2.4. Western Blot Analysis

HPDLCs were pretreated with nobiletin (25, 50, or 100 μM) for 1 hour before the stimulation with TNF (10 ng/ml) for 15, 30, or 60 min (analysis for the activation of signal transduction pathway) or 24 hours (analysis for the PTGS2, HMOX1, and NFE2L2 expression). Then, the cell supernatant was discarded and washed twice with cold phosphate-buffered saline (PBS). HPDLCs were lysed with cell lysis buffer (Cell Signaling Technology) including protease inhibitor cocktail (Sigma, St. Louis, MO, USA). Debris was removed by centrifugation at 15000 rpm for 10 min at 4°C, and the supernatants were collected. Equal amounts of protein were separated by sodium dodecyl sulfate-polyacrylamide gel electrophoresis (SDS-PAGE) and transferred to polyvinylidene difluoride (PVDF) membranes (Millipore, Bradford, USA). The membranes were blocked with 1% skim milk for 1 hour at room temperature.

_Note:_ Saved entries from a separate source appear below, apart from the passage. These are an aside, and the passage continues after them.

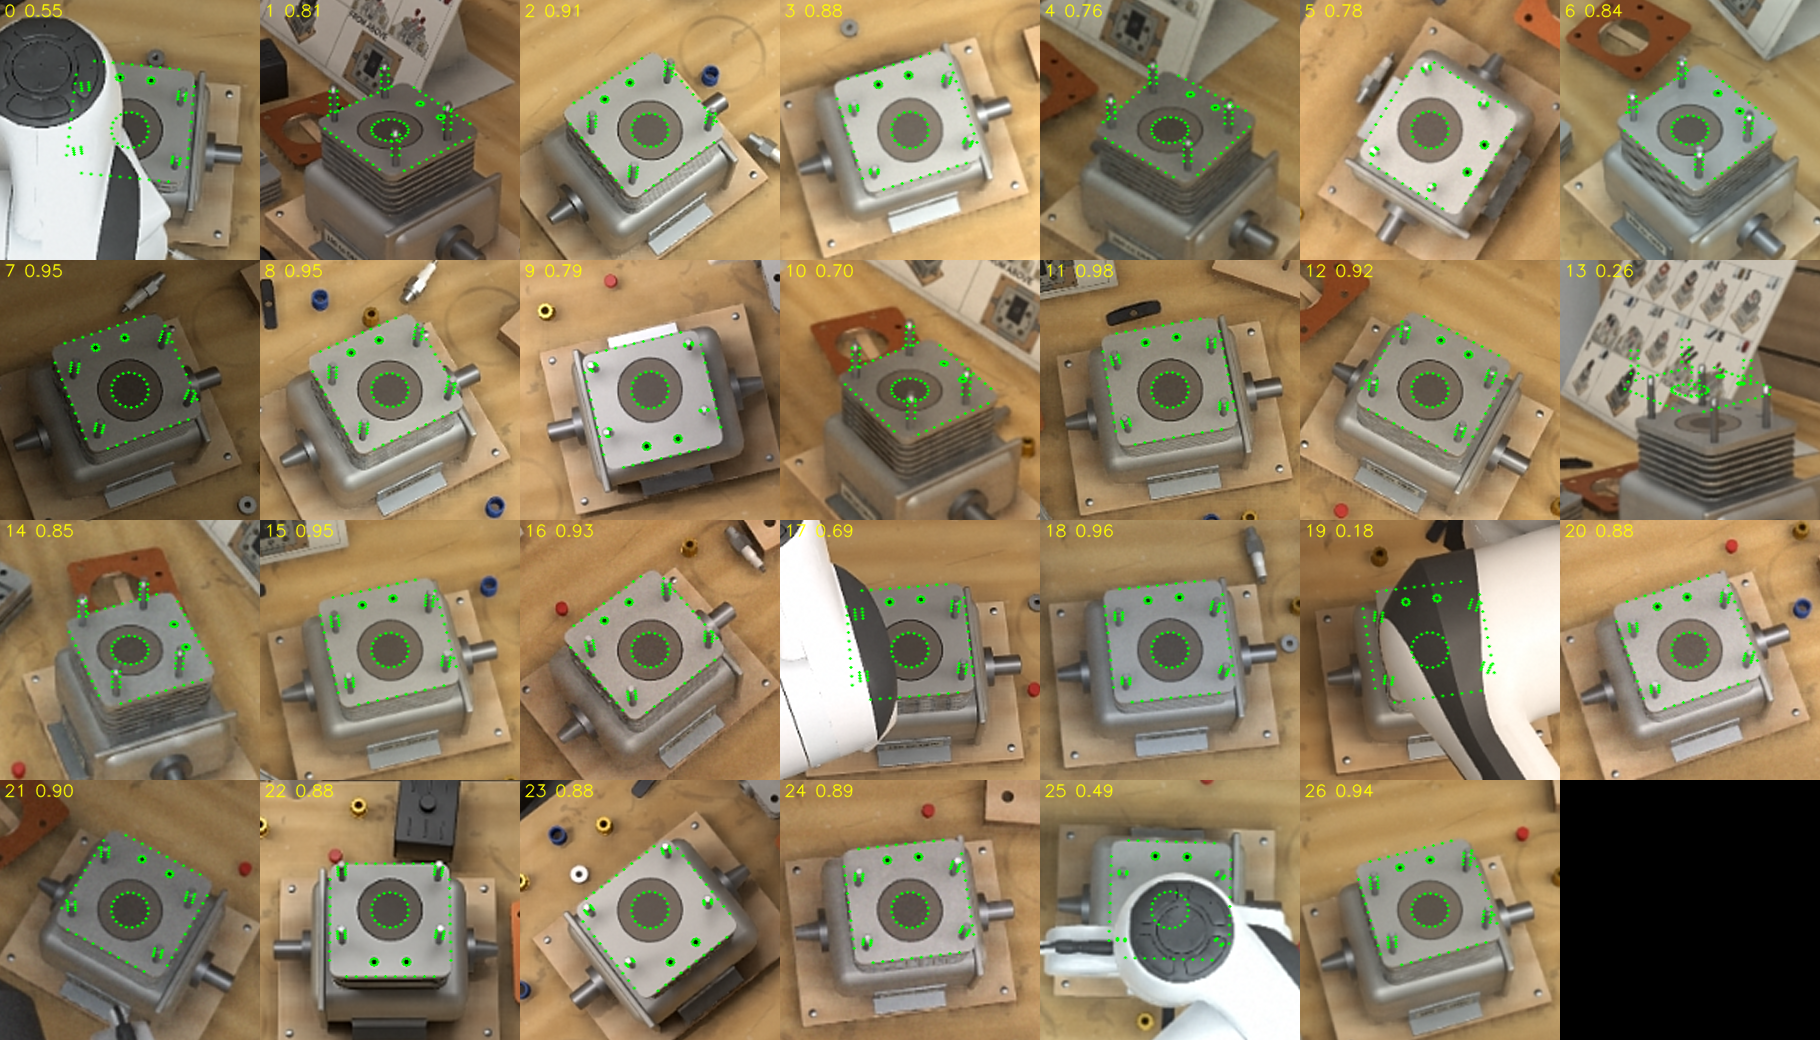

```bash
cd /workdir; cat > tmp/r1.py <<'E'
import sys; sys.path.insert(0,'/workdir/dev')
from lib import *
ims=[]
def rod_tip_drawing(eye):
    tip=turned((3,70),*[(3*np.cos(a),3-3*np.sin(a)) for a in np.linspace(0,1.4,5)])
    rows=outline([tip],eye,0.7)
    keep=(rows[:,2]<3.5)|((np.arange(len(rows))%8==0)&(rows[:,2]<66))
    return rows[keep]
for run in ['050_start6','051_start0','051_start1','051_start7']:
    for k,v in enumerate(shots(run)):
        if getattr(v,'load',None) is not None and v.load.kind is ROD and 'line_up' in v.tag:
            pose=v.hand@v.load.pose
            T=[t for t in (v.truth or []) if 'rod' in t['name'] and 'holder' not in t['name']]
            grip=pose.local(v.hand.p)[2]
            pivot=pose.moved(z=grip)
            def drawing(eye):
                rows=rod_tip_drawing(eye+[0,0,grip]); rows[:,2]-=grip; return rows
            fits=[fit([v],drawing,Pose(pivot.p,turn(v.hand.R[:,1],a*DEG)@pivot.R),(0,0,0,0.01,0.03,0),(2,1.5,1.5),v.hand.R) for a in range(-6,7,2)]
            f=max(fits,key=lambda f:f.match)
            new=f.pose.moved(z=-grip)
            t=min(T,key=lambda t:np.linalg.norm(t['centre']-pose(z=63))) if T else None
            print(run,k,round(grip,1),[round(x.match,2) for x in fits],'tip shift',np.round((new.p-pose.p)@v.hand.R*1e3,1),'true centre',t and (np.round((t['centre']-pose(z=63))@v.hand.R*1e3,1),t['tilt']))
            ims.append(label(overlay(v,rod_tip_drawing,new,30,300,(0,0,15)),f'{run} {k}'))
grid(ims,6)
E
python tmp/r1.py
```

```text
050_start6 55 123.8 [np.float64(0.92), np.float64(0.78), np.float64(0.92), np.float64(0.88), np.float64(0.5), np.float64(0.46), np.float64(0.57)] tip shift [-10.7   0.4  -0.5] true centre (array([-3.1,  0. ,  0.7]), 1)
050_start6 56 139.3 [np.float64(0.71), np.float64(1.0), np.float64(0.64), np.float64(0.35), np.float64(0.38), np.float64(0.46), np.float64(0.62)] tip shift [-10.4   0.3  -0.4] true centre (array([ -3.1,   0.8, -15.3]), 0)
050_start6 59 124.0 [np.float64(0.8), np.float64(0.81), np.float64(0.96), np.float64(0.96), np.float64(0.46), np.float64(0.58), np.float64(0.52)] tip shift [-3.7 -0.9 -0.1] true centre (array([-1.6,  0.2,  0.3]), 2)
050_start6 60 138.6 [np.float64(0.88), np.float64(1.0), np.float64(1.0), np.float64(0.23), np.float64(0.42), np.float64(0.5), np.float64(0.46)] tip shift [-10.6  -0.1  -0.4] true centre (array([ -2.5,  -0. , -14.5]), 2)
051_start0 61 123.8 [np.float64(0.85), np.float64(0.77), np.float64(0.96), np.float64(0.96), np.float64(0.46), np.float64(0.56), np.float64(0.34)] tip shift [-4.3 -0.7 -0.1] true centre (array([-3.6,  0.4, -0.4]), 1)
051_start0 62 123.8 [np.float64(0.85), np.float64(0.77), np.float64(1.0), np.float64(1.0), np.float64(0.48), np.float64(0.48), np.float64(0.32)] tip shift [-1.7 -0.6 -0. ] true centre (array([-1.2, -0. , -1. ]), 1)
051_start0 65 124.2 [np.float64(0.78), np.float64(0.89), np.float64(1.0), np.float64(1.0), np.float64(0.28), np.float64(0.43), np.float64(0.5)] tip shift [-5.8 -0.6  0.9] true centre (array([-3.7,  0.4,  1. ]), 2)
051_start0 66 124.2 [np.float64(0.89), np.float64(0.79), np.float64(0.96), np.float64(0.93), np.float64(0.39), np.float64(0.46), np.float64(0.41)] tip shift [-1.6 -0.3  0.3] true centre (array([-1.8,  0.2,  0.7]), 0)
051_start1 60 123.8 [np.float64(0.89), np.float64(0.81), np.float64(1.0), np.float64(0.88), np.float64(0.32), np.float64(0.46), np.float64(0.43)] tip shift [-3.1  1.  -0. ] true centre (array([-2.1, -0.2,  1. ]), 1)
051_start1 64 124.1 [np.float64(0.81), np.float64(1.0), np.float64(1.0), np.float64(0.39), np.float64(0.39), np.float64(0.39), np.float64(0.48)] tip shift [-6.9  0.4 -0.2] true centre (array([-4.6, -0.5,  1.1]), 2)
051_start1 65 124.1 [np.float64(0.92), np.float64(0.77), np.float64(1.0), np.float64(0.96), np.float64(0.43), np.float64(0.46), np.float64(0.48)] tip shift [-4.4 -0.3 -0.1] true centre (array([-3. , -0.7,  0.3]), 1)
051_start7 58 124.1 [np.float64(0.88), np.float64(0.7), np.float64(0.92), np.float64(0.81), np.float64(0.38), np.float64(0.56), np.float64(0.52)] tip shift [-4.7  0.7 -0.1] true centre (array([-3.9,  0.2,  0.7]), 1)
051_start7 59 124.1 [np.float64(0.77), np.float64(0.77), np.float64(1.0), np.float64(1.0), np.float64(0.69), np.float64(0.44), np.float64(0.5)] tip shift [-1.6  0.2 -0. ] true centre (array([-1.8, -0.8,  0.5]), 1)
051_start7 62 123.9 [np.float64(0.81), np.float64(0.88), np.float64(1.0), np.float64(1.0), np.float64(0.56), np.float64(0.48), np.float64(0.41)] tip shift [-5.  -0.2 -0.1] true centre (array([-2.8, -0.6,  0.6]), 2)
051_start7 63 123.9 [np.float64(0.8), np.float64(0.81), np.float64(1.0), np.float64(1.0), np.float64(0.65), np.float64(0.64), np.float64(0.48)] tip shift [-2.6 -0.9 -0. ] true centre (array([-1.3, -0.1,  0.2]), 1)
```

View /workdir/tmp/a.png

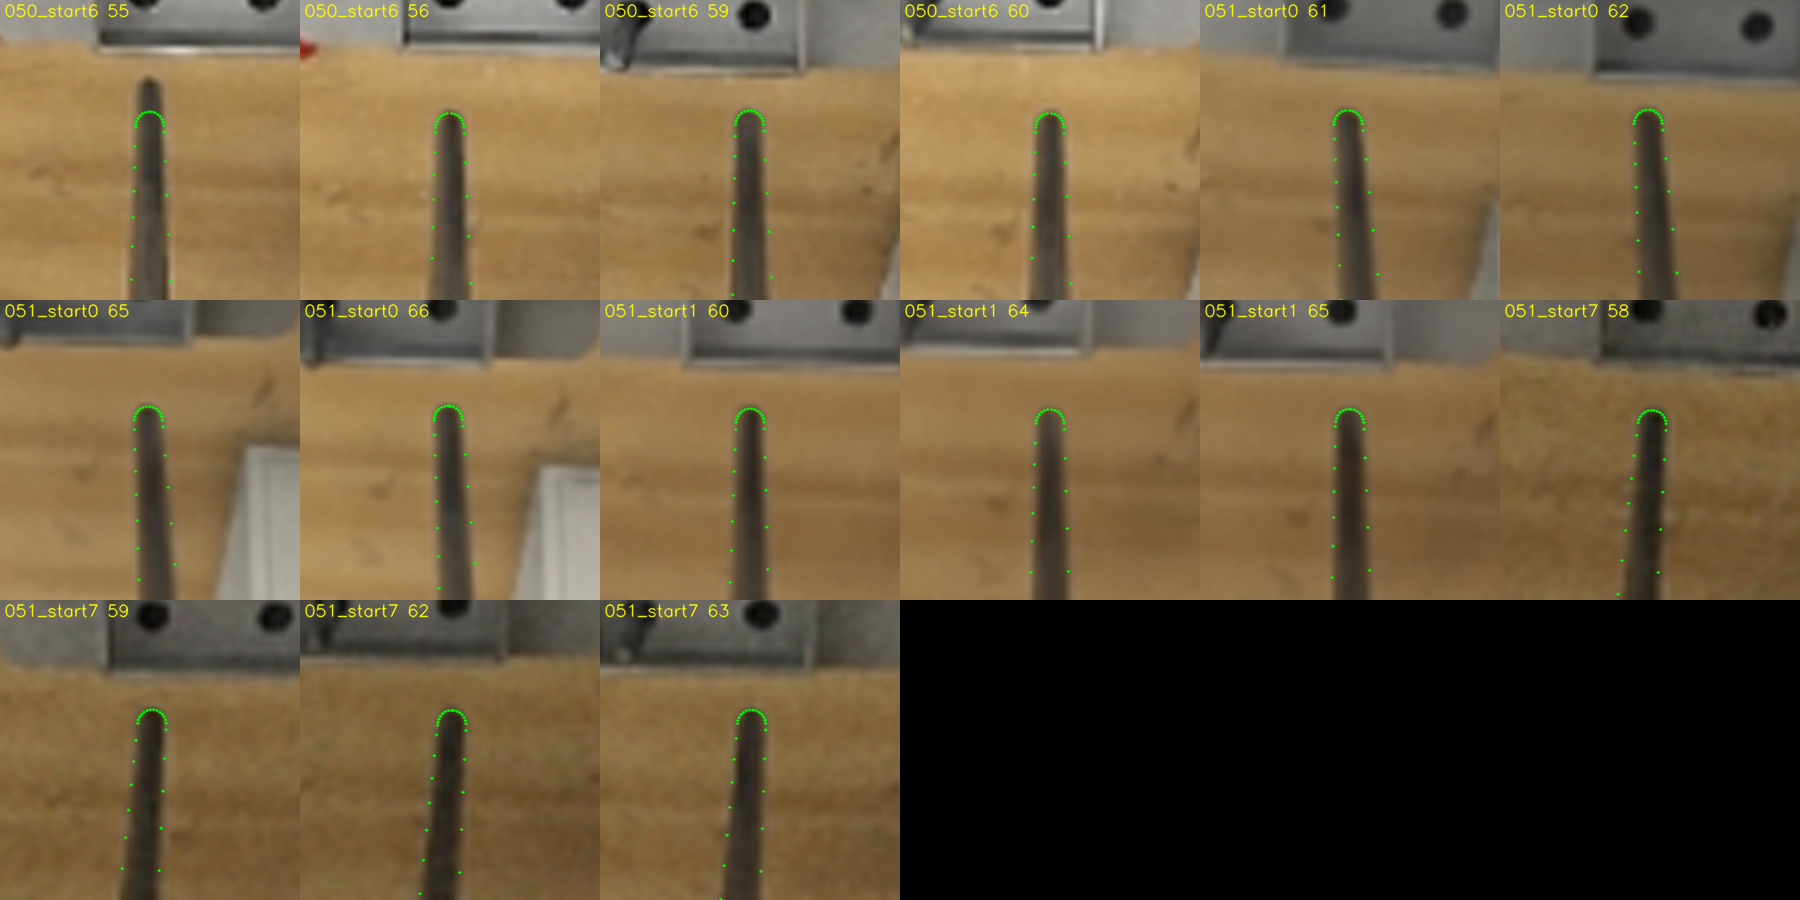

Then, the membranes were incubated with the following primary antibodies at 4°C overnight: phospho-MAPK14 (1 : 1000), phospho-MAPK1/MAPK3 (1 : 2000), phospho-MAPK8 (1 : 1000), phospho-IKK-α/β(1 : 1000), phospho-NF-κB p65 (1 : 1000), phosph-AKT1 (1 : 2000), MAPK14 (1 : 1000), MAPK1/MAPK3 (1 : 2000), MAPK8 (1 : 1000), IKK-α(1 : 1000), NF-κB p65 (1 : 1000), AKT1 (1 : 2000), PTGS2 (1 : 1000), HMOX1 (1 : 1000), NFE2L2 (1 : 1000), or GAPDH (1 : 8000). The membranes were washed with Tris-buffered saline including 0.1% Tween 20 (TBS-T) 3 times and exposed to horseradish peroxidase-conjugated secondary antibodies (Sigma) for 1 hour at room temperature. The membranes were washed with TBS-T 3 times, and the protein bands were visualized by the Enhanced Chemiluminescence (ECL) Plus Western blotting detection system (GE Healthcare, Uppsala, Sweden) according to the manufacturer's instructions. The experiments were repeated three times. The densities of bands of Western blot analysis were determined using ImageJ software (NIH, Bethesda, MD, USA).